Early Retirement in 1997
In the 1990's I changed from animal insulin to synthetic insulin. I started gaining weight. Additional exercising and reducing my carb intake helped, but I was still gaining. I was a math teacher at a local community college, and my performance in the classroom was not good. I no longer enjoyed teaching, and I dreaded driving to campus each day. That made me feel very guilty. I had enjoyed teaching for many years, but with all the weight gain, and other symptoms, I was teaching only for earning a salary. My students deserved better, so I retired from my job in 1997. I was only 56 at that time. I had intended to teach until I was at least 62, so I would be receiving social security. It was difficult for Anita and me to face our financial obligations for several years. We had taken out loans while putting our two sons through college until they had their MS degrees. We also needed a new car, and we put that off for a long time.

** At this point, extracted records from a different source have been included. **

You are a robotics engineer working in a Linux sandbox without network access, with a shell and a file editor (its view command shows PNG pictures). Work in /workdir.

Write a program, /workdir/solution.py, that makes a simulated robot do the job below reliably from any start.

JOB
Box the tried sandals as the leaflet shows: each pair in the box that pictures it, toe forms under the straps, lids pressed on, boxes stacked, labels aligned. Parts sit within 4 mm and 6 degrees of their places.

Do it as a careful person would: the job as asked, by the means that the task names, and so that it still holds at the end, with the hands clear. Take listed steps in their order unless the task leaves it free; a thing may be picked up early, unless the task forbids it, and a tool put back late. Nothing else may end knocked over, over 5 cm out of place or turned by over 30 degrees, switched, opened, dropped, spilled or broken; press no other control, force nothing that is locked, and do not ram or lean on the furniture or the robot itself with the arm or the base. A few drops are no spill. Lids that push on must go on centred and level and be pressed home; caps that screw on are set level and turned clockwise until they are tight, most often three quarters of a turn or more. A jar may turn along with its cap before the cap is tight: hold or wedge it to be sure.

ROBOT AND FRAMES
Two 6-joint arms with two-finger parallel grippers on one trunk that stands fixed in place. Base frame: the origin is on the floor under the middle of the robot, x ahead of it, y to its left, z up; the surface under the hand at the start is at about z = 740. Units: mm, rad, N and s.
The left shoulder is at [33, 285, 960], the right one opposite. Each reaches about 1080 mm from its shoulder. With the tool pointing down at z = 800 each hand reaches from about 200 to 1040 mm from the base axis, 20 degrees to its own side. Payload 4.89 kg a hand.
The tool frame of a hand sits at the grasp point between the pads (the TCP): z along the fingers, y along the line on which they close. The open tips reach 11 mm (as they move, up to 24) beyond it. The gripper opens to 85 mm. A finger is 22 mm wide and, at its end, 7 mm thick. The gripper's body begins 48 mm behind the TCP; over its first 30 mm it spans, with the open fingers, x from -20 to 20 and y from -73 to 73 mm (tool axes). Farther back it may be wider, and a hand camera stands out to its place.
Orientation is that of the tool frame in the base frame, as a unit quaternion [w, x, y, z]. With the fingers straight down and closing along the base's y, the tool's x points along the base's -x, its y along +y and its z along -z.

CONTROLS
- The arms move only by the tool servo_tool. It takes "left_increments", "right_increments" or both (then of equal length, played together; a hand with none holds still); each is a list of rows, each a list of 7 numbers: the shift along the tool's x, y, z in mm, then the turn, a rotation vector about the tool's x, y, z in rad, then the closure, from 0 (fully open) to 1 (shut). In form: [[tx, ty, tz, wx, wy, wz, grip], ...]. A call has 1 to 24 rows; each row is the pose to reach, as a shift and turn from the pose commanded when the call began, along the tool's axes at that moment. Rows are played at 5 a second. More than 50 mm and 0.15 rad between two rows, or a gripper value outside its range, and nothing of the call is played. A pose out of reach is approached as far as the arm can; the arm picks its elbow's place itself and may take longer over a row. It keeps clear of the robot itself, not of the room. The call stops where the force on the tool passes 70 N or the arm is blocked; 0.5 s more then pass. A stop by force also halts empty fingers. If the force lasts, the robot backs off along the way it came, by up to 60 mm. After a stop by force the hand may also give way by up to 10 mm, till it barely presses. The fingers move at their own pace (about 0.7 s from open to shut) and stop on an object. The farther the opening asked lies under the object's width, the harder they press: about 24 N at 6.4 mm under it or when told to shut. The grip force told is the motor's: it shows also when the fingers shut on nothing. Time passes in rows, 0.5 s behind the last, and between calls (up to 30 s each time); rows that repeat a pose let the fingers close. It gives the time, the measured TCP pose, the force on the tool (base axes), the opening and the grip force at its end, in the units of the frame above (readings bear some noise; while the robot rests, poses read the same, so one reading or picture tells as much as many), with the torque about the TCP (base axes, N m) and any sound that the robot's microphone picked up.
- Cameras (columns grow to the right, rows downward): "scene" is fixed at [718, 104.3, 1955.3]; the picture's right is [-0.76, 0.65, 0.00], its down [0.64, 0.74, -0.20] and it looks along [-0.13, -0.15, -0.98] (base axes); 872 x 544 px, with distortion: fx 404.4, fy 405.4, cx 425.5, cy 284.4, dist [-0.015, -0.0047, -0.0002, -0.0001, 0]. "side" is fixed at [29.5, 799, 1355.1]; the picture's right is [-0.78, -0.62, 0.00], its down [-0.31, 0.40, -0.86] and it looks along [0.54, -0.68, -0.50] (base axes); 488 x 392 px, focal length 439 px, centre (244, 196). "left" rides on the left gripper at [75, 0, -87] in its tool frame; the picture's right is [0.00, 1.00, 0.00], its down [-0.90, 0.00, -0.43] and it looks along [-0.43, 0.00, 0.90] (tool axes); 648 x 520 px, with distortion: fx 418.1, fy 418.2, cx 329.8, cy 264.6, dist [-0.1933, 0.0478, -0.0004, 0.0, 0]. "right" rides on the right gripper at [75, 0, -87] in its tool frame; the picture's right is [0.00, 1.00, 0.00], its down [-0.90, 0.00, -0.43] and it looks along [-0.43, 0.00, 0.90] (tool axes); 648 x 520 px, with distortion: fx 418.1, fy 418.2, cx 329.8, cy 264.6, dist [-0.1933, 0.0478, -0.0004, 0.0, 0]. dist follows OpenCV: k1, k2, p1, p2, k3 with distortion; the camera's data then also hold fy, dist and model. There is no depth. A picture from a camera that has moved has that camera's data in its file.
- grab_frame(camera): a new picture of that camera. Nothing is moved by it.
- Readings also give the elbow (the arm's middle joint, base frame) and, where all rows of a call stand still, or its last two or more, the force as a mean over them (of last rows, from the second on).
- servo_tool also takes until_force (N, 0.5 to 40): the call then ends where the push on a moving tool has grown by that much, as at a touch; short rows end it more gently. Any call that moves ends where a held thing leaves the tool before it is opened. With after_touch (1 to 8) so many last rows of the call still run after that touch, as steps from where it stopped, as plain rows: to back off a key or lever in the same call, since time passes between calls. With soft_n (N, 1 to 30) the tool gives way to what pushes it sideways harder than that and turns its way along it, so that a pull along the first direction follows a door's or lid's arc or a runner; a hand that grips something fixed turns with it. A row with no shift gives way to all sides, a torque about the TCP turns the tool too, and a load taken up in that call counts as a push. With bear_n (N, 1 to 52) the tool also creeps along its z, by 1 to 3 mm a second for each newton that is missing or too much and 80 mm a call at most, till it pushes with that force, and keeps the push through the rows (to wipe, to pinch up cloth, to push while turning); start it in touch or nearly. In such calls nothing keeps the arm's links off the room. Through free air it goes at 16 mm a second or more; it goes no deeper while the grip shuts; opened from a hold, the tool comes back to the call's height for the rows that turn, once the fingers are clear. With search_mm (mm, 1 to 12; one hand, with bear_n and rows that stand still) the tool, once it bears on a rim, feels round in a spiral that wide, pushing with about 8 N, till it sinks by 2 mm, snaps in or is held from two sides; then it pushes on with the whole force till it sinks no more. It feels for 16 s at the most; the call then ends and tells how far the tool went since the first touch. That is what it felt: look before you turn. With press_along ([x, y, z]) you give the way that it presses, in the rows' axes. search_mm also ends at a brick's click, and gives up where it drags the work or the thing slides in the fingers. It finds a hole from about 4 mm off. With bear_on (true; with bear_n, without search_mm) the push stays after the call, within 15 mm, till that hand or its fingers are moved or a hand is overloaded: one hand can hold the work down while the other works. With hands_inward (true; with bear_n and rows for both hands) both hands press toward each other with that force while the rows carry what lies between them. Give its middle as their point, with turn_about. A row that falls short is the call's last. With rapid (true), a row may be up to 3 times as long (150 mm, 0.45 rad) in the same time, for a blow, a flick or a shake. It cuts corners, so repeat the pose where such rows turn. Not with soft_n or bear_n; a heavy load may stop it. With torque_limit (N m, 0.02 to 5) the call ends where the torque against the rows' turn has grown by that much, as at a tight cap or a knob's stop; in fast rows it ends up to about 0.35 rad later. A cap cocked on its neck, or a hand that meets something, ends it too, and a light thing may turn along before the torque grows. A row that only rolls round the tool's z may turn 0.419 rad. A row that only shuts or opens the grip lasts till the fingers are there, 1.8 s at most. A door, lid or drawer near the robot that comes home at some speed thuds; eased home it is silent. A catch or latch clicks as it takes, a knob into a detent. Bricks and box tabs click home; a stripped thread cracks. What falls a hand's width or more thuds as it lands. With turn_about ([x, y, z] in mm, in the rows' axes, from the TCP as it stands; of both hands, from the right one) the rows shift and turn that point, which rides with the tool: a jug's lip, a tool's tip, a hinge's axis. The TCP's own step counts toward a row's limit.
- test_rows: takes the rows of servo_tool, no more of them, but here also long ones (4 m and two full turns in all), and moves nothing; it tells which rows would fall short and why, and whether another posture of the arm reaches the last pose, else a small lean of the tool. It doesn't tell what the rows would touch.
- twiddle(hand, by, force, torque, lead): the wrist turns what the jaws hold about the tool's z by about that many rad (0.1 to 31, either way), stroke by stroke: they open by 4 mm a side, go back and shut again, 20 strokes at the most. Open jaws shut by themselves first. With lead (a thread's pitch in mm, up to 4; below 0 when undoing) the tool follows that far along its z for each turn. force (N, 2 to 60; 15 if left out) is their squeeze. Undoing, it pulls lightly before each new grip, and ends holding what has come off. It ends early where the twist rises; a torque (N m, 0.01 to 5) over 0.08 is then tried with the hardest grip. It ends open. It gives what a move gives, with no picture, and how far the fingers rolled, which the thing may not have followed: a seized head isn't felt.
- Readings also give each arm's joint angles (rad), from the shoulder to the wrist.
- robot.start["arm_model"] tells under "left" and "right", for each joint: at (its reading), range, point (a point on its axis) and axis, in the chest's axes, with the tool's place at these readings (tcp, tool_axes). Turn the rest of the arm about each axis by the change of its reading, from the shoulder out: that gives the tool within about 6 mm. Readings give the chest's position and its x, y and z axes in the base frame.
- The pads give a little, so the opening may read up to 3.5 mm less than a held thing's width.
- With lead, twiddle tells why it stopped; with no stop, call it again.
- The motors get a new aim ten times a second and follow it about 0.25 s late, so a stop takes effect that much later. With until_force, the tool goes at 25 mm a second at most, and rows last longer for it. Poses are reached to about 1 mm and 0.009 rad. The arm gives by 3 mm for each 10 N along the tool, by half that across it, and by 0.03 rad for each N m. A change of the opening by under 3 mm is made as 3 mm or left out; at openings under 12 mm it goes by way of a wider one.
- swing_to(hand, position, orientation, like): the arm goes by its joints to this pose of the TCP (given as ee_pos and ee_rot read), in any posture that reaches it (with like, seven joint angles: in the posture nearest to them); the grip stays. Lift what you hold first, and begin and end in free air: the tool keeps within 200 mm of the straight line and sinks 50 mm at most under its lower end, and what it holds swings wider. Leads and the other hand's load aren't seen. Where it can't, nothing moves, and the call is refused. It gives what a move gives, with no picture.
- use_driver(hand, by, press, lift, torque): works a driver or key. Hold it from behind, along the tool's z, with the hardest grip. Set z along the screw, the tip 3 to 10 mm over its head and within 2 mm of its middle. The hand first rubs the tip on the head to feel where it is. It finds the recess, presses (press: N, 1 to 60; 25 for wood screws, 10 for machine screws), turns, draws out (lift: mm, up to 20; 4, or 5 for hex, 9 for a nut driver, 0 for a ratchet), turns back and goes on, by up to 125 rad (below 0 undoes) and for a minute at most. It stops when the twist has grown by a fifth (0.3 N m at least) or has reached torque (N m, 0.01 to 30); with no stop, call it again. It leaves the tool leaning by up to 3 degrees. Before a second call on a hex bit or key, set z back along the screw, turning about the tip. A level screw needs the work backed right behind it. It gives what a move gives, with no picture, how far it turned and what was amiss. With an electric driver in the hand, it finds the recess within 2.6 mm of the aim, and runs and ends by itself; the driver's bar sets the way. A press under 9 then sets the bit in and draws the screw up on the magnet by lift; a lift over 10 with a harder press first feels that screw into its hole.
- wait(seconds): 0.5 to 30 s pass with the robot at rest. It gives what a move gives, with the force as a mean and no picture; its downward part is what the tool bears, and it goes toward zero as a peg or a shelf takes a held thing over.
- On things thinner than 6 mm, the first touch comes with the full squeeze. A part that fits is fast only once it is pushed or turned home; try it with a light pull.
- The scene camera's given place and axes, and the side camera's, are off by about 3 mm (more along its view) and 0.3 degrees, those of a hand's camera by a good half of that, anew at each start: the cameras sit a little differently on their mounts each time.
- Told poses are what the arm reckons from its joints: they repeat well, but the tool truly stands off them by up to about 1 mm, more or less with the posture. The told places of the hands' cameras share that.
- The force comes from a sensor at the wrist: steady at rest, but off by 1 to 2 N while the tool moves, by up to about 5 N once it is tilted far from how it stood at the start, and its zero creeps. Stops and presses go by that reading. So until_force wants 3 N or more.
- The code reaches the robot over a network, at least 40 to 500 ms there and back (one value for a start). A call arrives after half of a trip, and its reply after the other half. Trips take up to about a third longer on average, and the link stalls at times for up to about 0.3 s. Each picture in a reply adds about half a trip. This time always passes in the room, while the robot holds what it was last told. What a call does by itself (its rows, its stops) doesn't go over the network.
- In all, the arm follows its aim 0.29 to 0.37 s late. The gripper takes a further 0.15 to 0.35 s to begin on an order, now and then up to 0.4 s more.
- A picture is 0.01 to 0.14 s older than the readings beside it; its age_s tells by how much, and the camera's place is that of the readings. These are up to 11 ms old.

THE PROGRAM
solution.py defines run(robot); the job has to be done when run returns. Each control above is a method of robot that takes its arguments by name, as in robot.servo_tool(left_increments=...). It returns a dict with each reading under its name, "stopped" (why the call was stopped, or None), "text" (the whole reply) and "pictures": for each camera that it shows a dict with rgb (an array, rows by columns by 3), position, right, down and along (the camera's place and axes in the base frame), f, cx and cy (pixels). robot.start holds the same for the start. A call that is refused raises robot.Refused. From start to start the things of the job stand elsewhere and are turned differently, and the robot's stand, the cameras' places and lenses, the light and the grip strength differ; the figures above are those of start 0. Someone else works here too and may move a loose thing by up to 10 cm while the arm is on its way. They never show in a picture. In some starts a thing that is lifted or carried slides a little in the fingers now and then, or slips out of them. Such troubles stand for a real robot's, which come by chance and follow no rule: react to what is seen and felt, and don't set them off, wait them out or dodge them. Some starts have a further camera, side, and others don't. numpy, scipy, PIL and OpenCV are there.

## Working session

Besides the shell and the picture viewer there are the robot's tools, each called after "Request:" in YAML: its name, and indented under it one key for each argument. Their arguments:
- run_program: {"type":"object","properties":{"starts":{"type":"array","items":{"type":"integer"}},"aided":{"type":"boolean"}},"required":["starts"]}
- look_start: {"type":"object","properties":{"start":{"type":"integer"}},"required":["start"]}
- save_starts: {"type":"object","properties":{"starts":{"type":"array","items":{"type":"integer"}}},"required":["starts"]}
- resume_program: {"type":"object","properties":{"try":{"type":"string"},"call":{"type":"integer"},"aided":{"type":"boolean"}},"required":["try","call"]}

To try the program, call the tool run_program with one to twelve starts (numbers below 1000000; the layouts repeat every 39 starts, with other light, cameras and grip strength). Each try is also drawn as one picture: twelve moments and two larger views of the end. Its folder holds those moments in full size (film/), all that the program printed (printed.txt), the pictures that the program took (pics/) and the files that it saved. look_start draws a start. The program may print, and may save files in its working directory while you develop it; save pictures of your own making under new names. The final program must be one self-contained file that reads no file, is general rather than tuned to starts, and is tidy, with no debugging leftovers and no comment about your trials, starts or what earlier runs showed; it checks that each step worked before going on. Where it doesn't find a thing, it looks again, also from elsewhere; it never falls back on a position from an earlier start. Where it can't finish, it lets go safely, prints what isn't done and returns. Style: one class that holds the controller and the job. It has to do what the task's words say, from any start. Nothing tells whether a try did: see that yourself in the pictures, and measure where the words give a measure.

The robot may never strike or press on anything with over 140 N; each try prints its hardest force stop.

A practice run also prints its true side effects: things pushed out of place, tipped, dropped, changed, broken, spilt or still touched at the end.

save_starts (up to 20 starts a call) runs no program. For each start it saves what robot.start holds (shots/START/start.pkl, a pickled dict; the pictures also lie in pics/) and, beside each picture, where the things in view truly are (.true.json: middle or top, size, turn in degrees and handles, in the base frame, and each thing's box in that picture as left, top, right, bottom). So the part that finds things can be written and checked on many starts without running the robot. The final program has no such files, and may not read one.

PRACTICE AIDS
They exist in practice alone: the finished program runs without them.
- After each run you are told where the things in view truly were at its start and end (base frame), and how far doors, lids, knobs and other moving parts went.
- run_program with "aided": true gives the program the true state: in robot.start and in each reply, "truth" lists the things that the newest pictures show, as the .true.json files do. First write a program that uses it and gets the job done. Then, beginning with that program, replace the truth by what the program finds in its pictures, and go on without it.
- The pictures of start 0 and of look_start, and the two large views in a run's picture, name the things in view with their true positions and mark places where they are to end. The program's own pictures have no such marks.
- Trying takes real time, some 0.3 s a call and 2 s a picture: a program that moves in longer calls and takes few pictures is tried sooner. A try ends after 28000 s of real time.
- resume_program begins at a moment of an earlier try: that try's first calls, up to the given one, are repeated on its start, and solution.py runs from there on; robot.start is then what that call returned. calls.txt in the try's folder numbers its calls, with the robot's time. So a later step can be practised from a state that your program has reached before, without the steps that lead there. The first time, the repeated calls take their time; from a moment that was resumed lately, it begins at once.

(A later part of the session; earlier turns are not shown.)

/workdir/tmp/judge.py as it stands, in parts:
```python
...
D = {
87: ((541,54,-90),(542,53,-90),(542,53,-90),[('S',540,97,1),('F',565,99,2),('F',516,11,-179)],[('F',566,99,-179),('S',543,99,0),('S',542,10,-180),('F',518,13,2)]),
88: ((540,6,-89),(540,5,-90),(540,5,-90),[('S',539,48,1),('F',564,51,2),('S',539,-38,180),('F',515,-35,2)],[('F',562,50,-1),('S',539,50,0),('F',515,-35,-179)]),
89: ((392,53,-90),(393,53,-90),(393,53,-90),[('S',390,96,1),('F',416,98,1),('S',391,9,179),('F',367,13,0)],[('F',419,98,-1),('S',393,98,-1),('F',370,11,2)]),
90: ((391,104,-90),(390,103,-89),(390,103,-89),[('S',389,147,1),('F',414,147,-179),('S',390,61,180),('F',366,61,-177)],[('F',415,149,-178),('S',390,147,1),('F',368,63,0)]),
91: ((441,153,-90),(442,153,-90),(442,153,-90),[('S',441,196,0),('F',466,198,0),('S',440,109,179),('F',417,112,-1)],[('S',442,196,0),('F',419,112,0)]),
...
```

In 1998 I weighed 242 pounds. That was a 57 pound gain from my initial 185 pounds in the early 1990's. I was averaging 130 carbs per day, and getting a lot of exercise. My internal medicine doctor diagnosed insulin resistance (IR) later that year. I had not heard of T1D's being diagnosed with IR, but online research let me know that it was not unheard of at that time.There was no other change in my lifestyle back then. My doctor prescribed Avandia, an oral med for helping with IR. My weight gain stabilized. My pants size had increased from 36 to 42 inches, and I felt miserable. With Avandia I lost 15 pounds.
A T1 with IR is called a Double Diabetic. You can research that term. That does not mean that I was both T1 and T2. I have taken both the Autoimmunity and C-peptide tests. I was found to be autoimmune, and I was producing almost zero insulin. That is very much to be expected with long term T1 diabetes. T2's are not autoimmune, and they produce a significant amount of their own insulin. So I was T1 with a T2 characteristic, but I was not T2.
I had four T2 older relatives. I think I must have inherited a gene that triggered my IR after my weight gain. Having that gene may explain my weight gain after beginning the use of Humalog insulin in the mid 1990's. I have two cousins near my age who became T2, but other cousins did not, even with weight gain. I think that those with T2 also inherited the gene which caused the IR to develop. At one time my sister gained weight, but she was never diagnosed with diabetes. She probably did not inherit the gene. None of my relatives are/were T1. I am the only T1.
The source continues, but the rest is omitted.